Venivano effettuate le classiche compensazioni perché mio padre rispondeva anche a situazioni sue locali. È un sistema semplice, persino rudimentale. Per esempio quando mio padre doveva ricevere 100 milioni di vecchie lire dal conte Cassina allo Ior di Roma, sapendo che un 20 per cento era comunque destinato a Provenzano, alias ingegner Loverde, anticipava su Palermo l'importo determinato. C'era un fisso che mio padre distribuiva a Provenzano o, in verità, a Salvatore Riina visto che la mano diretta sulla gestione del conte Cassina è stata sempre più di Riina che di Provenzano.
- In queste cassette di sicurezza quanti soldi venivano custoditi?

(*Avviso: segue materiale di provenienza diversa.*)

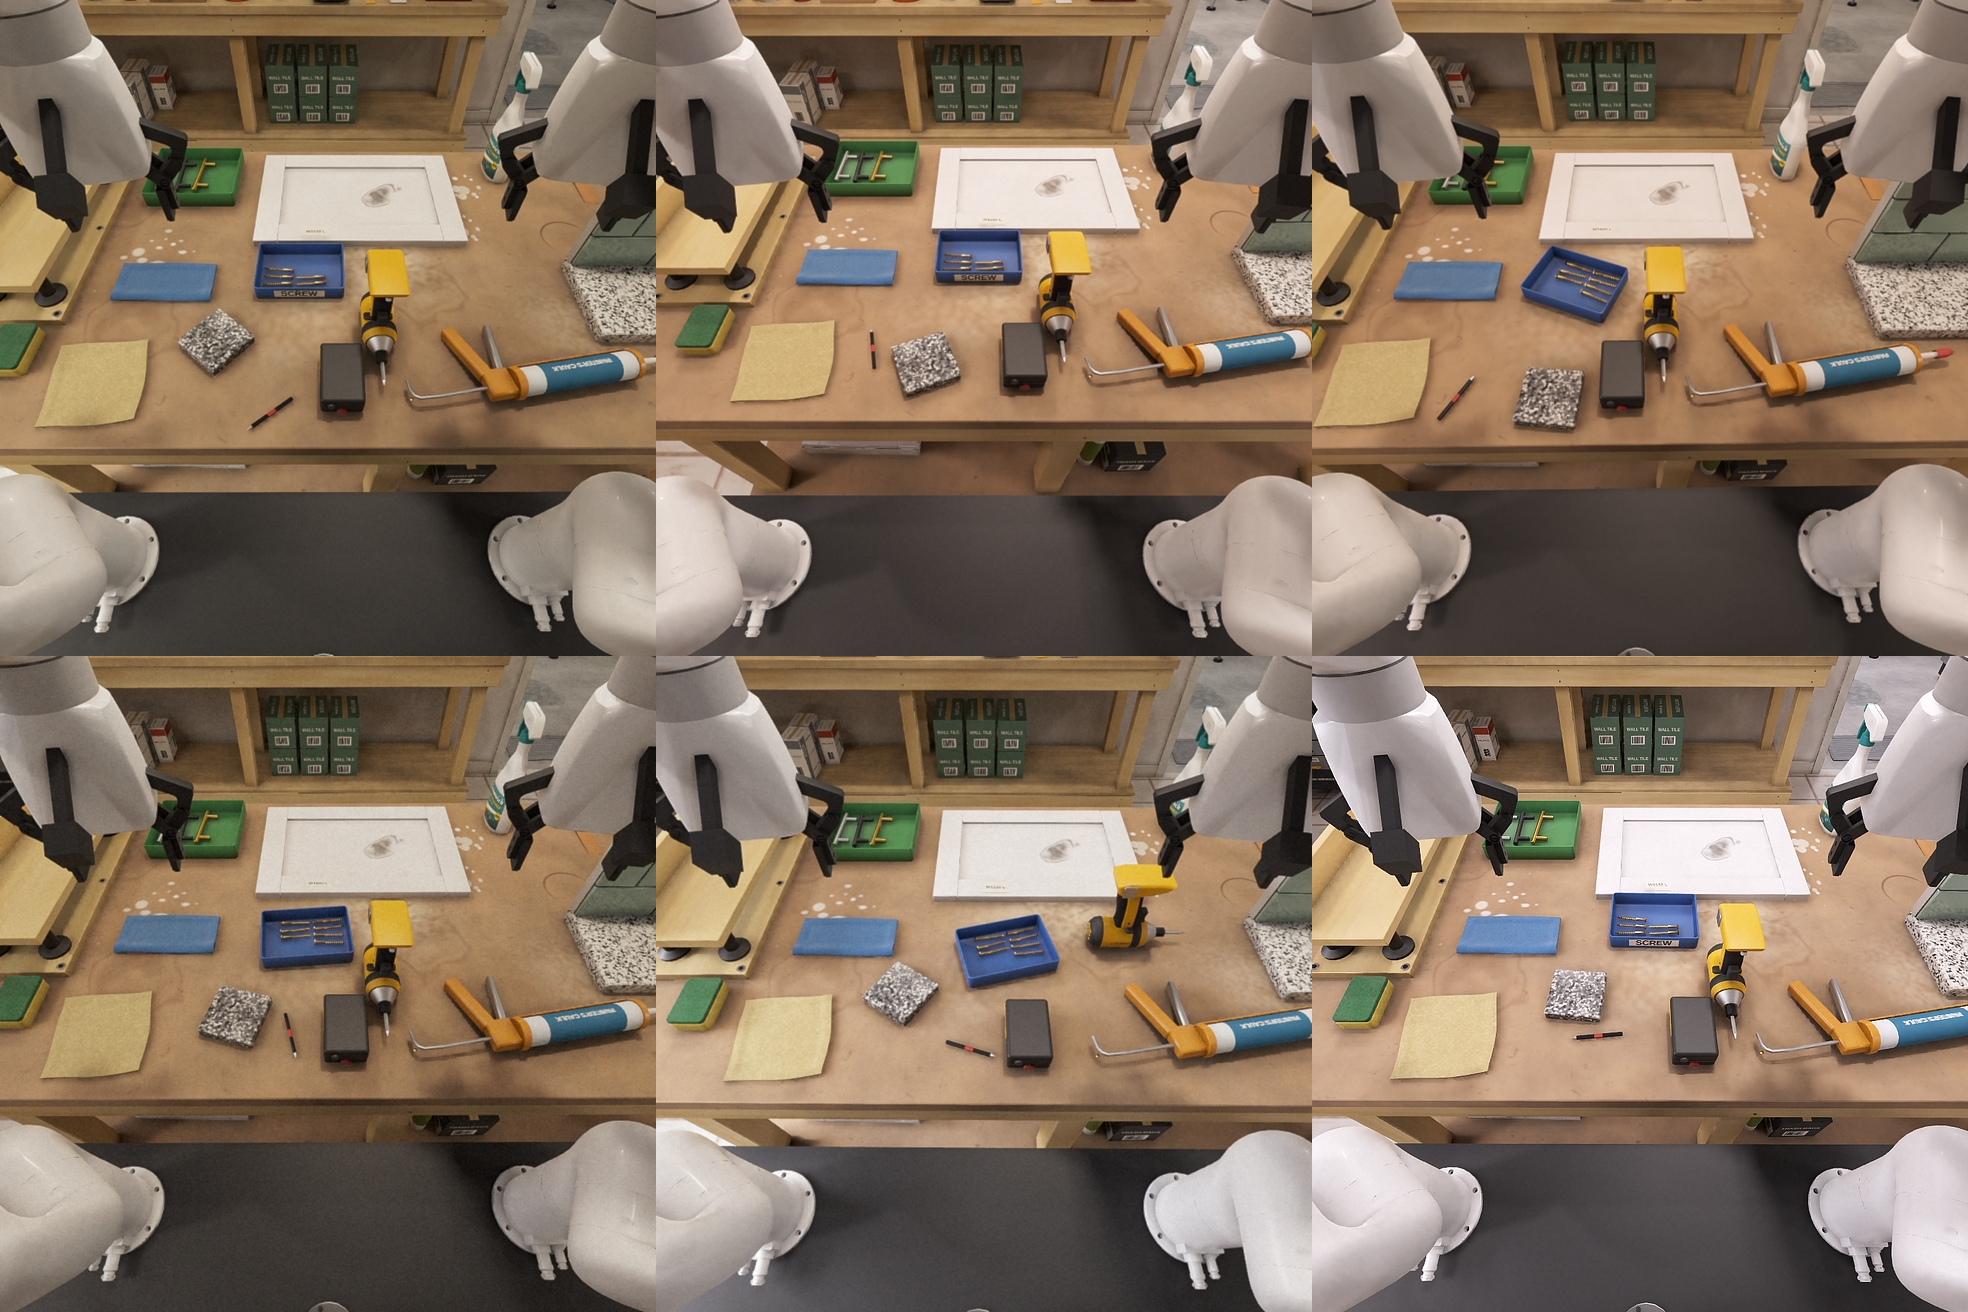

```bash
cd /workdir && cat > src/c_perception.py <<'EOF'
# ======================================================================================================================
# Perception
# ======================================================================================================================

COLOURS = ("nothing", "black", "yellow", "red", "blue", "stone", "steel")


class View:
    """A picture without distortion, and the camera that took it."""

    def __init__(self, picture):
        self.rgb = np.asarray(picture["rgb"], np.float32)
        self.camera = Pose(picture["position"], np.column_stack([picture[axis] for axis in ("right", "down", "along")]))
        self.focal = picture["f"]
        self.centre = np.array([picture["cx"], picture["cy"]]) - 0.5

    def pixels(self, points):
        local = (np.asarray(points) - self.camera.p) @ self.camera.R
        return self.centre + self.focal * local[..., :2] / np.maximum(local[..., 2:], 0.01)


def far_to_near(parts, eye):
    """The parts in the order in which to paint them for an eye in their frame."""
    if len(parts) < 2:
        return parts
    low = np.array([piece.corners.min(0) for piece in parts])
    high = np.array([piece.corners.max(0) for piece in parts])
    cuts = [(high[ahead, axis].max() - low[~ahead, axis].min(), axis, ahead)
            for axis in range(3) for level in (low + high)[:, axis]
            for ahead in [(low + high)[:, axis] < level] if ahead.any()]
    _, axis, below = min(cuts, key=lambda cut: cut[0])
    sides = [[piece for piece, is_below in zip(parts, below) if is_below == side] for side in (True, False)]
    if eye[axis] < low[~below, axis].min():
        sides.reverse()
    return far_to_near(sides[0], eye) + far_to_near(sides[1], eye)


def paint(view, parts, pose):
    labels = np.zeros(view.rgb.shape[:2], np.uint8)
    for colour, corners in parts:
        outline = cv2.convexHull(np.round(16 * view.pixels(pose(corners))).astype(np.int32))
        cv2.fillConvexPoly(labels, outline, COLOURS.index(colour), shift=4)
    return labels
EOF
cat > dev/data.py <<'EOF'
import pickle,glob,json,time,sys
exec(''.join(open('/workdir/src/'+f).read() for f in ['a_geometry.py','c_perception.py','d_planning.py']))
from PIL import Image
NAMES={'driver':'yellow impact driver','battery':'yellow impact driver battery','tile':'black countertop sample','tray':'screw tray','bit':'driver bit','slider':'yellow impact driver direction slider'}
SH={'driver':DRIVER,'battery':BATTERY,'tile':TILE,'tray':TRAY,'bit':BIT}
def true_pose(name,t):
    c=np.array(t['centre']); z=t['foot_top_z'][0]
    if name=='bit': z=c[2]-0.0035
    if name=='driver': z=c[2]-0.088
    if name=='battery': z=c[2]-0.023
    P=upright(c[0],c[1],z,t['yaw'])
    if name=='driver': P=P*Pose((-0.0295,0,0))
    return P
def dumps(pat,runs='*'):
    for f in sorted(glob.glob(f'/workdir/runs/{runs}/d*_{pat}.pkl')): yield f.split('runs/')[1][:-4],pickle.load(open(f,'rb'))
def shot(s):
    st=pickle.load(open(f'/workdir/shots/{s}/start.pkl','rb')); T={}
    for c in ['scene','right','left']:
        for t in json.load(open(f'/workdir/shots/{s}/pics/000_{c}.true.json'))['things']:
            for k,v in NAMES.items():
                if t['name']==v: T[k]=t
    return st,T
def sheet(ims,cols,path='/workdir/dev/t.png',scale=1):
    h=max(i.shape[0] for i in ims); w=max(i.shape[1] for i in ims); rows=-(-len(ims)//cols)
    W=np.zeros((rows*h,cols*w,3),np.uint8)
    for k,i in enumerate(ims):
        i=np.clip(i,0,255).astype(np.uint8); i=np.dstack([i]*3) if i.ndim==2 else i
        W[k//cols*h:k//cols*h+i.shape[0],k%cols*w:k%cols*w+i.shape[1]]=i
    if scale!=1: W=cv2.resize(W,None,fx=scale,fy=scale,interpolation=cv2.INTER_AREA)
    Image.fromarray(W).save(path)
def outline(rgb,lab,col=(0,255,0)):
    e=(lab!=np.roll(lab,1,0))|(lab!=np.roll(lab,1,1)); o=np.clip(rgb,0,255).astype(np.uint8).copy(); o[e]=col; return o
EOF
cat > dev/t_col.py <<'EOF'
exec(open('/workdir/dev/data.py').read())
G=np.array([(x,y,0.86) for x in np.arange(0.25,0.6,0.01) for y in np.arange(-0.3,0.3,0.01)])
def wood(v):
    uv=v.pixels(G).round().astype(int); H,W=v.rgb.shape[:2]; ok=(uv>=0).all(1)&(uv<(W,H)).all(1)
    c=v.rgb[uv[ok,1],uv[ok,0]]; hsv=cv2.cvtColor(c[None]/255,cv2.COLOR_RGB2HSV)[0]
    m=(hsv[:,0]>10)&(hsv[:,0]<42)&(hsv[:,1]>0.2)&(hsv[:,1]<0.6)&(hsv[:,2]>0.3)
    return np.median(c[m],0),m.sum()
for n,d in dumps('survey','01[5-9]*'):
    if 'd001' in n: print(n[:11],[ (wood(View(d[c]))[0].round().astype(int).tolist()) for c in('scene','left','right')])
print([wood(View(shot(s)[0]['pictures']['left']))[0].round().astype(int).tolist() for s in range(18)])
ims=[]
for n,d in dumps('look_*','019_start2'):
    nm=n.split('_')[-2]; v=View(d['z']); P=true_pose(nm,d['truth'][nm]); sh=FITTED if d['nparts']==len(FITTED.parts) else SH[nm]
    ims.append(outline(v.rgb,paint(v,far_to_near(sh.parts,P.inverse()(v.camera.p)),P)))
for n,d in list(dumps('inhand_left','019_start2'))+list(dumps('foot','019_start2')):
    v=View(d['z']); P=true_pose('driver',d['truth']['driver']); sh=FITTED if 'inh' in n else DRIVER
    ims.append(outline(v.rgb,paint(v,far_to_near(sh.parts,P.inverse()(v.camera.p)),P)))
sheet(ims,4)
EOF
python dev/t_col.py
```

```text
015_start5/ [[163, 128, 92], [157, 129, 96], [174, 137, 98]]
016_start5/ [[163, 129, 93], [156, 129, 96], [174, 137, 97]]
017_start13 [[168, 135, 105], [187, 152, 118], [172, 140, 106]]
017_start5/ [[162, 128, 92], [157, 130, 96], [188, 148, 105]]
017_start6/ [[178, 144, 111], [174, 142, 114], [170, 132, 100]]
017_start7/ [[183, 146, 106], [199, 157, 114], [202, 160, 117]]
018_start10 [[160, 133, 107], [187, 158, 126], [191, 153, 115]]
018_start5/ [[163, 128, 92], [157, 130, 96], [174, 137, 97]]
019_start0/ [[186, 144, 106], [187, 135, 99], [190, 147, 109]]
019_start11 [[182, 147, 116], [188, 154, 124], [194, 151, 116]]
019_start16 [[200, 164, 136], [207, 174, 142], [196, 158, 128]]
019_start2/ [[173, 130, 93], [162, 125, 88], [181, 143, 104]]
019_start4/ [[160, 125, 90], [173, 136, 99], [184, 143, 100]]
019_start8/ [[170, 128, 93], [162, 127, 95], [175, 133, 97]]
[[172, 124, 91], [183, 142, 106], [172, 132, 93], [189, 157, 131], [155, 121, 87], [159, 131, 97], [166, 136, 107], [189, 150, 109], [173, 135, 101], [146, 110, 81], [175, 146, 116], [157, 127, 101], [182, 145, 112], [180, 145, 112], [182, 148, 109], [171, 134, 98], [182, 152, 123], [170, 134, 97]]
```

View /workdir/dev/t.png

Somme considerevoli ma non enormi, qualche centinaio di milioni di allora. I soldi rimanevano nei caveau per poco tempo. Le cassette venivano impiegate per i passaggi intermedi, in attesa che le somme venissero poi collocate secondo le indicazioni che mio padre forniva di volta in volta. In altri casi restavano allo Ior per avere a disposizione contanti su Roma per pagare qualcuno. Mio padre, infatti, non viaggiava in aereo e di rado si spostava. Era meglio quindi accumulare tutto allo Ior e poi, quando doveva fare la famosa distribuzione o raccogliere quelli che erano i finanziamenti, usare di volta in volta i soldi messi da parte.
- Lei è mai stato lì, alla sede dello Ior nel torrione Niccolo V dietro piazza san Pietro?
Ho accompagnato una decina di volte mio padre ufficialmente alla farmacia vaticana aspettando fuori.
- Scusi, cosa c'entra la farmacia dentro le mura?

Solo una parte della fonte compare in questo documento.